Le Sénat a aussi adopté un article 17 ter relatif à l'indépendance de la production audiovisuelle. En renvoyant le sujet des parts de coproduction et des mandats de commercialisation à la seule négociation interprofessionnelle, il déséquilibre les rapports entre producteurs et éditeurs, dans un sens très favorable aux éditeurs, et ce, alors que d'importantes réformes sont en cours au niveau réglementaire. Dans le texte qui nous avait été présenté l'an dernier, j'avais souhaité renforcer les garanties apportées aux producteurs indépendants. Préserver la production indépendante, ce n'est pas céder à un quelconque corporatisme, mais affirmer avec force son rôle clé pour la diversité et la souveraineté culturelles de notre pays. En introduisant ces articles, le Sénat donne l'occasion de renforcer certains aspects de la définition de la production indépendante, prévue par l'article 71-1 de la loi du 30 septembre 1986 relative à la liberté de communication, conformément aux dispositions que nous avions adoptées l'an dernier. Je proposerai donc un amendement en ce sens.
Le Sénat a également introduit plusieurs articles relatifs à la modernisation de la TNT, unique mode de réception de la télévision pour plus d'un foyer sur cinq dans notre pays. Il a eu raison de réaffirmer son rôle essentiel, notamment pour l'équité territoriale entre nos concitoyens. Il convient en effet de l'adapter aux nouveaux standards techniques, avec le passage expérimental à la ultra-haute définition (UHD) et à la disponibilité de services interactifs proposés par les éditeurs. Il y va de la pérennisation de ce service, qui conserve l'avantage d'être simple, gratuit et anonyme. Je veillerai, par amendement, à préciser les délais de mise en conformité des terminaux.

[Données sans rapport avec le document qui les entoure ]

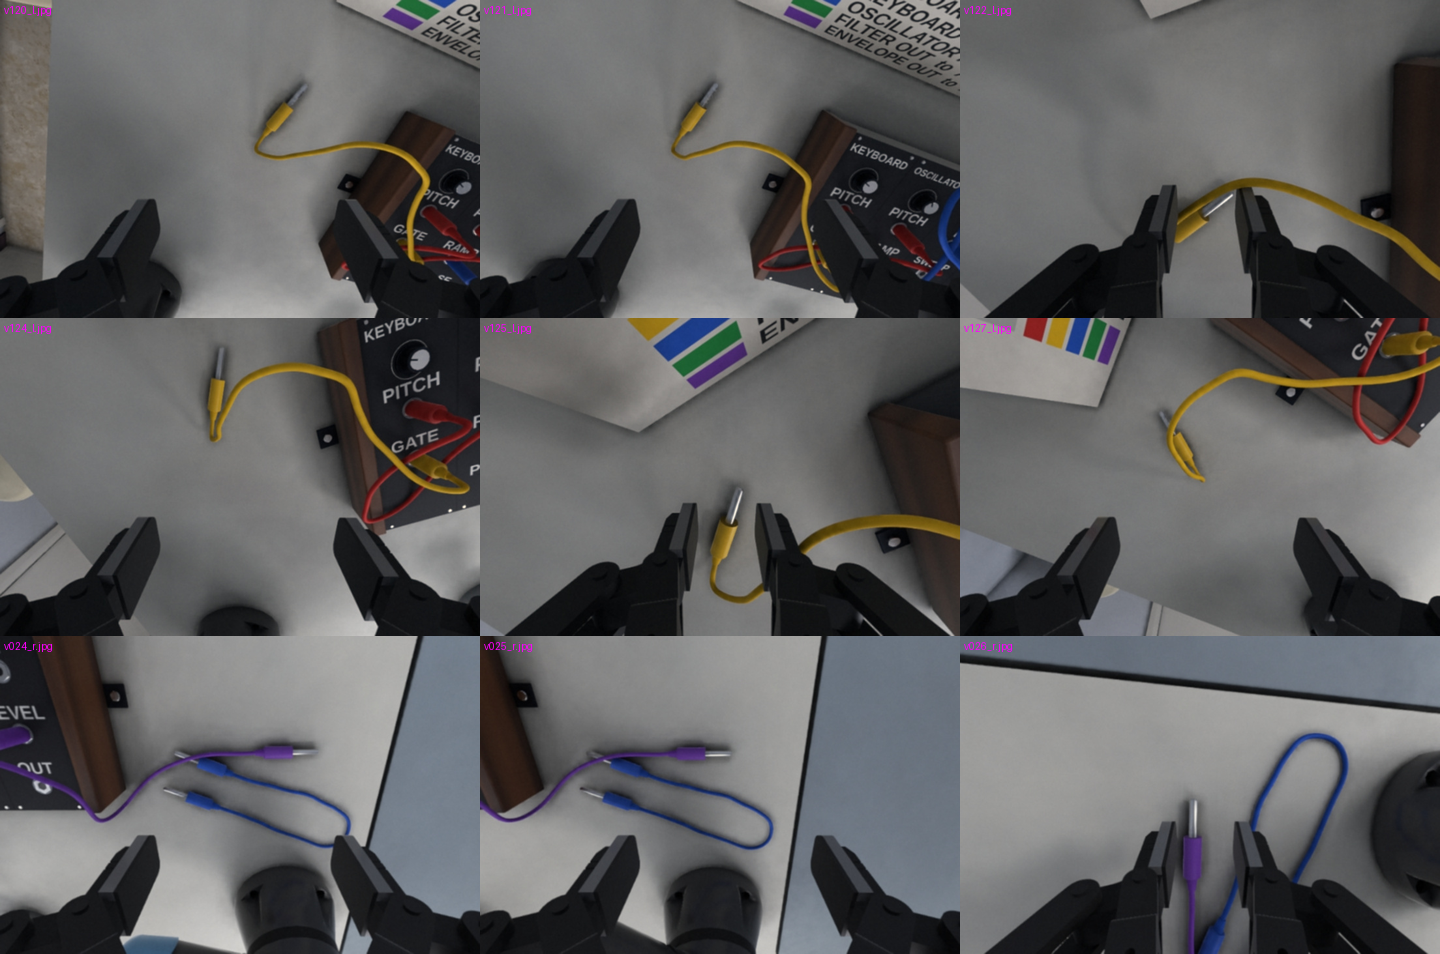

S'agissant des seuils de concentration autorisés par les services de radio analogiques et pour les réseaux des chaînes de télévision locales, ils sont sans aucun doute obsolètes. Nous devons veiller à la diversité des éditeurs et au pluralisme des programmes. Le relèvement du seuil pour les radios semble adapté. Le Sénat a d'ailleurs adopté celui que nous avions proposé et adopté l'an dernier. En séance publique, j'aurai, en revanche, à cœur de vous proposer un seuil moins élevé pour les télévisions locales, afin de ne pas porter préjudice au développement des réseaux et, indirectement, à la presse quotidienne régionale (PQR).
Toujours pour ce qui concerne la télévision, le Sénat a inséré des dispositions qui nous sont familières dans le texte, au sujet du must carry et de l'offre régionale de France 3. Je suis naturellement favorable à leur adoption, même si un équilibre doit être trouvé entre la mise à disposition rapide des décrochages locaux à la touche 3 et les capacités techniques des opérateurs.
S'agissant enfin du maintien de France 4, des collègues de tous les bancs de notre commission ont été mobilisés, publiquement et en coulisses, durant les dix-huit derniers mois, pour permettre la pérennité d'une offre publique jeunesse. Le service public ne doit pas perdre son lien avec la jeunesse, dont le rapport aux écrans ne saurait se faire sur les seules plateformes internationales. Le secteur de l'animation est un fleuron français et une fierté que nous devons plus que jamais soutenir. Nous nous réjouissons, dès lors, de l'annonce du Président de la République et du décret que vous ferez paraître dans quelques jours.